In fact, through RMN and TAC, information is obtained regarding the location, size and type of tumor.

For example, the glioblastoma multiforme occurs surrounded by a ring, the so-called enhancement ring.

CEREBRAL BIOPSY

The brain biopsy takes place after identifying the area affected by the glioma; the examination consists in taking a small portion of the tumor mass and in its observation under a microscope.

The characteristics of the tumor cells clarify the nature of the neoplasm: which cells have been affected, the degree and the malignancy.

Treatment

There are several therapeutic approaches for the treatment of gliomas. The choice of a specific course of therapies and the exclusion of another depends on the following factors:

  • Location, size, grade and type of glioma
  • Age and health of the patient

The most commonly used treatment is surgical removal of the tumor mass (removal). This operation is very delicate, as it involves performing a craniotomy and removing the tumor without damaging the surrounding healthy parts.

The other treatments adopted are: radiotherapy, chemotherapy and radiosurgery . These can be put into practice either after the surgical removal operation, as a completion of this, or as a stand-alone treatment (for example, if the tumor is in a position inaccessible to the surgeon).

For more information about the treatment modalities mentioned above, the reader is advised to consult the page on the site dedicated to brain cancer (chapter on therapy).

Below, on the other hand, it will be possible to find the treatment methods implemented in the presence of certain gliomas.

TREATMENT OF THE GLIOMES OF IE GRADE II

Patients with grade I and II gliomas are encouraged to have the removal surgery, as, usually, this operation is fairly successful: the tumor masses, in fact, are not particularly large and infiltrating, therefore they can be completely removed and without problems.

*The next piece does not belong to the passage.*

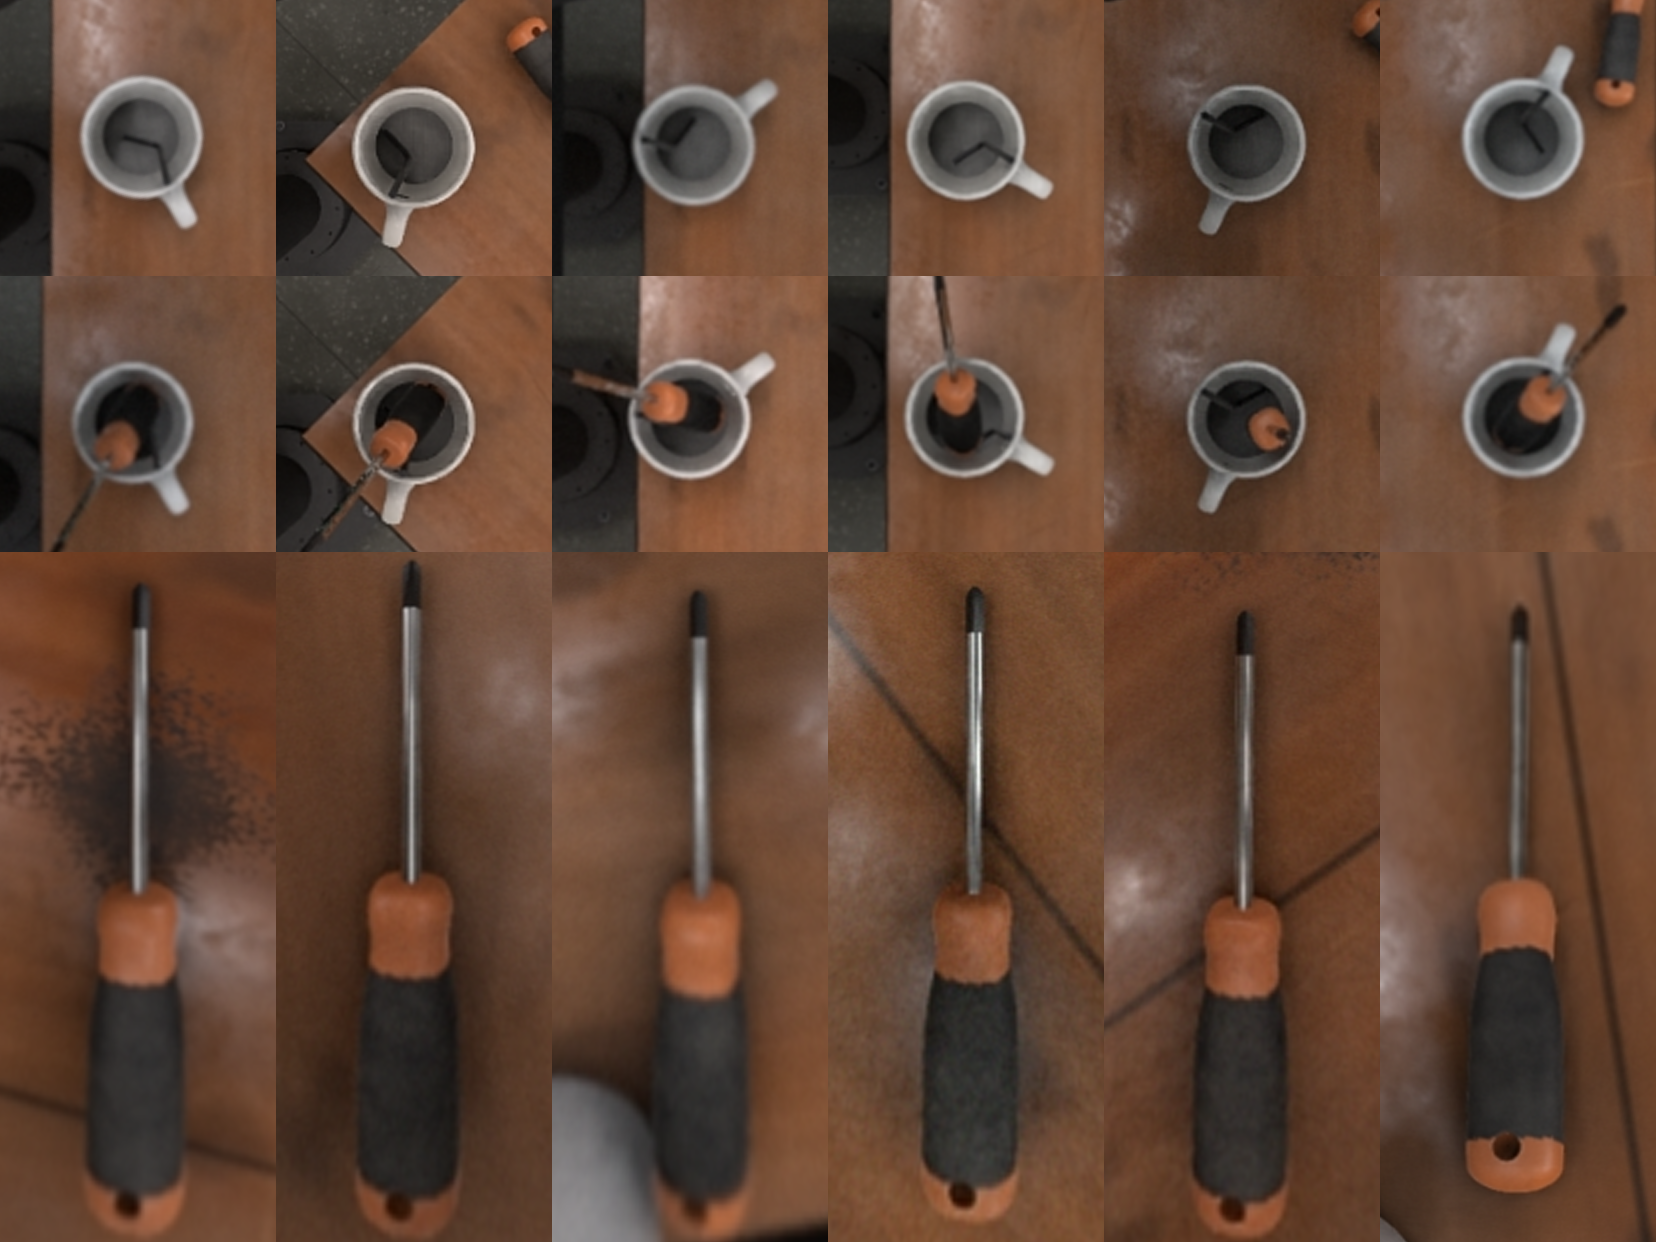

Should the surgeon opt for a partial resection of the tumor (for precautionary reasons or because the tumor is in a delicate position), at the end of the operation we proceed with radiotherapy or chemotherapy sessions.

When is the operation not recommended? The only situations that could lead to non-operation are old age or the patient's precarious state of health.

TREATMENT OF III DEGREES

The removal of the III degree gliomas must always be carried out (if it is in a reachable location) and as far as possible, that is, the most tumor mass that can be removed.

At the end of the procedure, the radiotherapy and / or chemotherapy cycles are fundamental to eliminate (hopefully permanently) what remains of the neoplasm.

Unfortunately, even when the surgery is performed in a precise and timely manner, the chances of recovery are very small.

THE TREATMENT OF GLIOBLASTOMA

Glioblastoma multiforme is, as has been said, the most common severe glioma. It has a fast growth rate and a remarkable infiltrating capacity.

The only feasible cure, in these unfortunate situations, consists in the removal of the most consistent part of the tumor, combined with radiotherapy and chemotherapy (exactly as in the case of III degree gliomas, with the only difference that, for glioblastomas, the success of the intervention is minor, as is the subsequent life expectancy).

If there is a recurrence, it is possible to intervene again and perform another tumor resection.

Prognosis

The prognosis, for an individual with glioma, depends on the type of glioma itself.

As we have seen, in fact, the forms of grade III and IV, in addition to having much more dramatic effects than the forms of grade I and II, are even more difficult to cure.

Another factor not to be overlooked, then, is the patient's age: young patients have a longer post-intervention life expectancy than elderly patients, even if they have been struck by a glioma of grade III or IV.

Below is a brief account of the life hopes of those who have been operated on by glioma.

  • Grade I and II gliomas (for example, pilocytic astrocytoma): post-intervention life expectancy is high; usually, no fallout occurs.
  • III degree gliomas (for example, anaplastic astrocytoma): the average survival is about 2-3 years.
  • Grade IV gliomas (for example, glioblastoma multiforme): the survival rate after one year is 30%; after two years, it is 14%.